IBM & AMD collaborate to develop quantum-centric supercomputers

IBM and AMD have announced a partnership aimed at developing quantum-centric supercomputing architectures by combining IBM's quantum computing capabilities with AMD's high-performance computing and artificial intelligence technologies.

This collaboration seeks to integrate IBM's expertise in quantum systems with AMD's range of CPUs, GPUs, and FPGAs, aspiring to address complex scientific and industrial challenges across sectors such as drug discovery, materials science, optimisation, and logistics. By combining resources and skills, both companies hope to create a platform capable of solving problems that are currently beyond the capabilities of classical computing infrastructure alone.

Quantum and classical integration

Traditional computers process information using bits that hold a value of either zero or one, while quantum computers use qubits that can represent information according to quantum mechanical laws, enabling representation and manipulation of much more complex data spaces. This difference underpins quantum computers' suitability for exploring solutions that classical computers cannot reach.

"Quantum computing will simulate the natural world and represent information in an entirely new way," said Arvind Krishna, Chairman and CEO, IBM. "By exploring how quantum computers from IBM and the advanced high-performance compute technologies of AMD can work together, we will build a powerful hybrid model that pushes past the limits of traditional computing."
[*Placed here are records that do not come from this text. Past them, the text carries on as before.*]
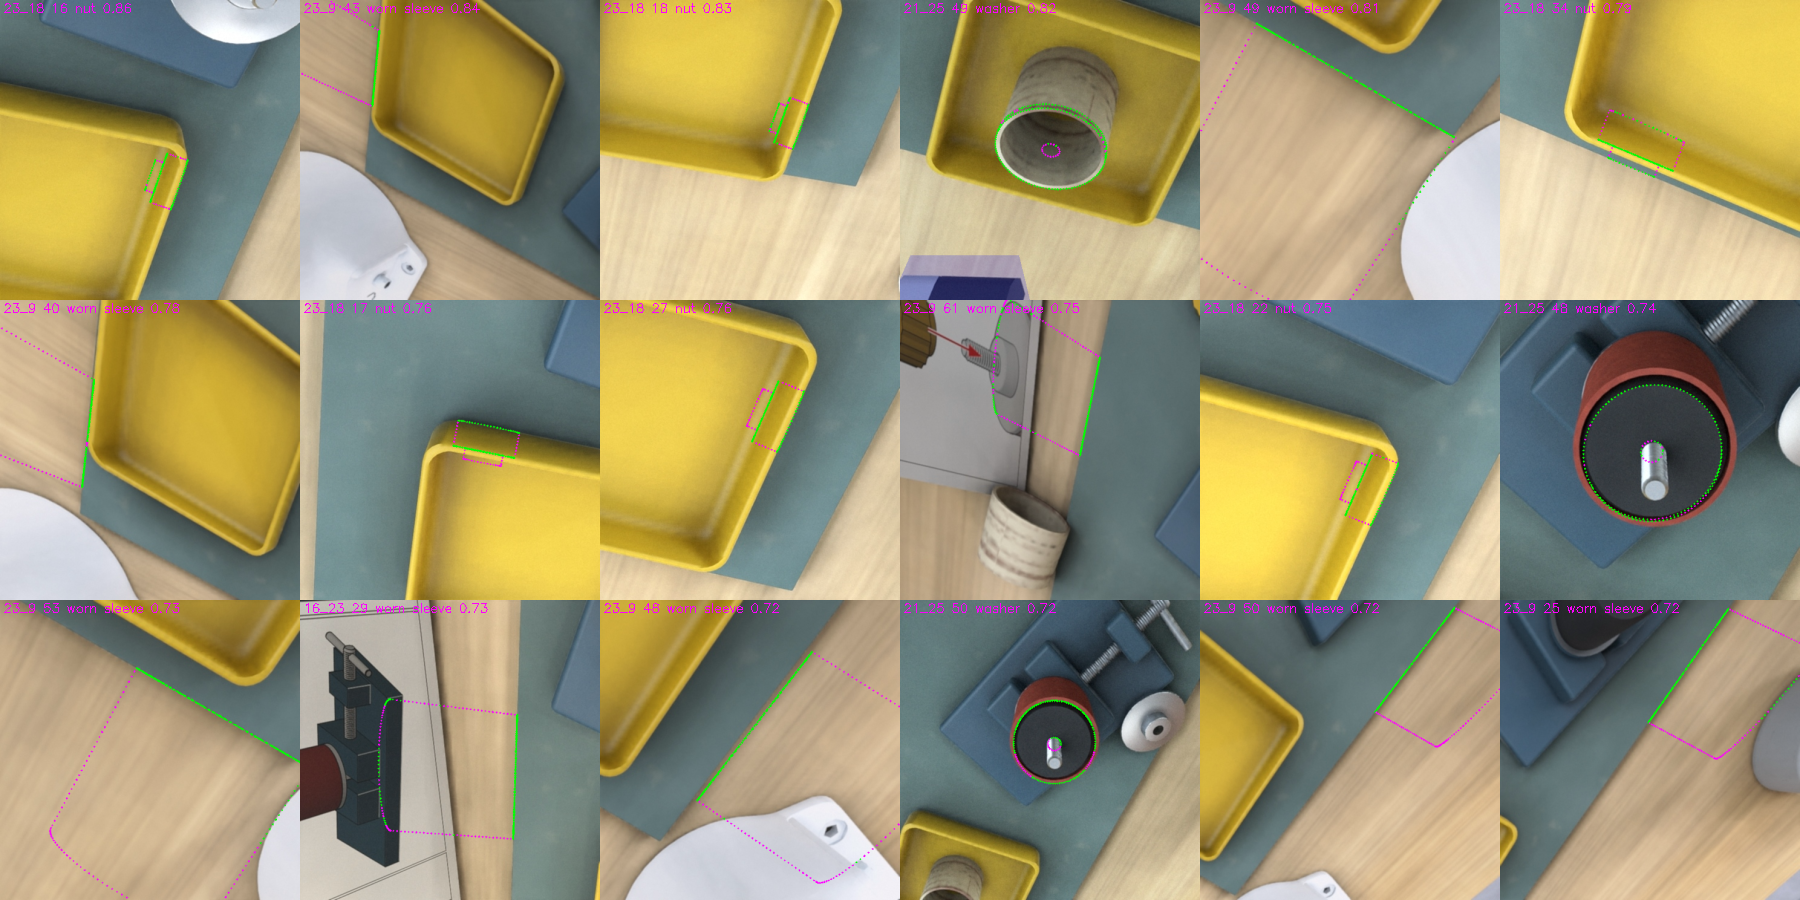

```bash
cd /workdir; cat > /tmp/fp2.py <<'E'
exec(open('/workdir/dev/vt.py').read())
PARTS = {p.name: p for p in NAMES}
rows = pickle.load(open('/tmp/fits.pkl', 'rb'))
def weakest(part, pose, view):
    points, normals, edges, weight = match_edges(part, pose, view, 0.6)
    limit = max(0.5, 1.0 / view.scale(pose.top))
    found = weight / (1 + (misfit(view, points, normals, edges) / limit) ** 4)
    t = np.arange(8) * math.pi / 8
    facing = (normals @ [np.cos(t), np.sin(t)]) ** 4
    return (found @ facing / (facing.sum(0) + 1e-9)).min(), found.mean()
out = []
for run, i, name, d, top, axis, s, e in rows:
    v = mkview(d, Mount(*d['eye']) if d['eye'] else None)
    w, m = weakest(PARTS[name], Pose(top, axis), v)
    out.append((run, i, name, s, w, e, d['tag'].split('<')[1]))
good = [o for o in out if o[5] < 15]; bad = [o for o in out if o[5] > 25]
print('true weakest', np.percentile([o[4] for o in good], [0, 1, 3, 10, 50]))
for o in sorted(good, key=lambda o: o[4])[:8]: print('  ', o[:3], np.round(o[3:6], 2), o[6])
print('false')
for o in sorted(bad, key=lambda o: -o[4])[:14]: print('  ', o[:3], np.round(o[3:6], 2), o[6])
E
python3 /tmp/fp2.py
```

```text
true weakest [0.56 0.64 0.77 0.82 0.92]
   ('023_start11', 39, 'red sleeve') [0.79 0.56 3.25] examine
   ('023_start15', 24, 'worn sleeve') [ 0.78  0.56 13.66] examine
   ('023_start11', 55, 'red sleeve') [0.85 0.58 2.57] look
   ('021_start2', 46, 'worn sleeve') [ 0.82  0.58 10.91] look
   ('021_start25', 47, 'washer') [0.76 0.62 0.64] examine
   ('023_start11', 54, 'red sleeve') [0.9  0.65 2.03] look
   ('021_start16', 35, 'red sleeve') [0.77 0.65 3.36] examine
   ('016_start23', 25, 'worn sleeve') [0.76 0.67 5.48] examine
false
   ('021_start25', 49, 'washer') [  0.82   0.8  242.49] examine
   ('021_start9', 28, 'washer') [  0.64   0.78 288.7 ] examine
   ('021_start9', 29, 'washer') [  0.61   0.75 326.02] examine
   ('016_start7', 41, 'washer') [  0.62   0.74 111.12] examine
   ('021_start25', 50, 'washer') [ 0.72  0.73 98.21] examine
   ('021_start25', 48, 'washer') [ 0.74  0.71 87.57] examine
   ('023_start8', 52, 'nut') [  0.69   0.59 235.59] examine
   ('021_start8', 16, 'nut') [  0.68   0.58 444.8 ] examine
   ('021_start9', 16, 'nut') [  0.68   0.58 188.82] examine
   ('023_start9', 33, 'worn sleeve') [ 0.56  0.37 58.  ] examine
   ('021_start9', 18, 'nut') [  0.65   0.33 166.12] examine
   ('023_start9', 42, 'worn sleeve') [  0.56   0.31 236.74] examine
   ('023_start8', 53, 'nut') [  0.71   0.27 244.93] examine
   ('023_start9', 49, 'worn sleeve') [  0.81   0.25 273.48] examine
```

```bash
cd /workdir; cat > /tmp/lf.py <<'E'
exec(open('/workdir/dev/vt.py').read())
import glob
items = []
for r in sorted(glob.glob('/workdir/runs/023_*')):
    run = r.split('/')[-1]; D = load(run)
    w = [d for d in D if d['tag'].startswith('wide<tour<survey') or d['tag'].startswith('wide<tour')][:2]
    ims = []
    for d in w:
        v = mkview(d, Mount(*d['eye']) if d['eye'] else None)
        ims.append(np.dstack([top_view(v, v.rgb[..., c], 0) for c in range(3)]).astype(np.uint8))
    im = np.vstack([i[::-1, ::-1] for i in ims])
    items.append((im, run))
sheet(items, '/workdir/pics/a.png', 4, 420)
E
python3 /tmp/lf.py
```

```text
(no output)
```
In the planned hybrid architecture, IBM's quantum technologies will be paired with AMD's high-performance chips and AI accelerators. Different computational tasks will be assigned to the paradigm most suited to solving them. For example, quantum computers might be employed for simulating atomic and molecular structures, while classical AMD-powered supercomputers conduct data-intensive analysis.

Open development focus

Both companies will focus on scalable, open-source platforms and plan to leverage open-source ecosystems such as Qiskit to accelerate the creation and adoption of quantum-classical hybrid algorithms. Such collaboration is expected to bring new solutions to longstanding computational bottlenecks in various industries.

"High-performance computing is the foundation for solving the world's most important challenges," said Dr. Lisa Su, Chair and CEO of AMD. "As we partner with IBM to explore the convergence of high-performance computing and quantum technologies, we see tremendous opportunities to accelerate discovery and innovation."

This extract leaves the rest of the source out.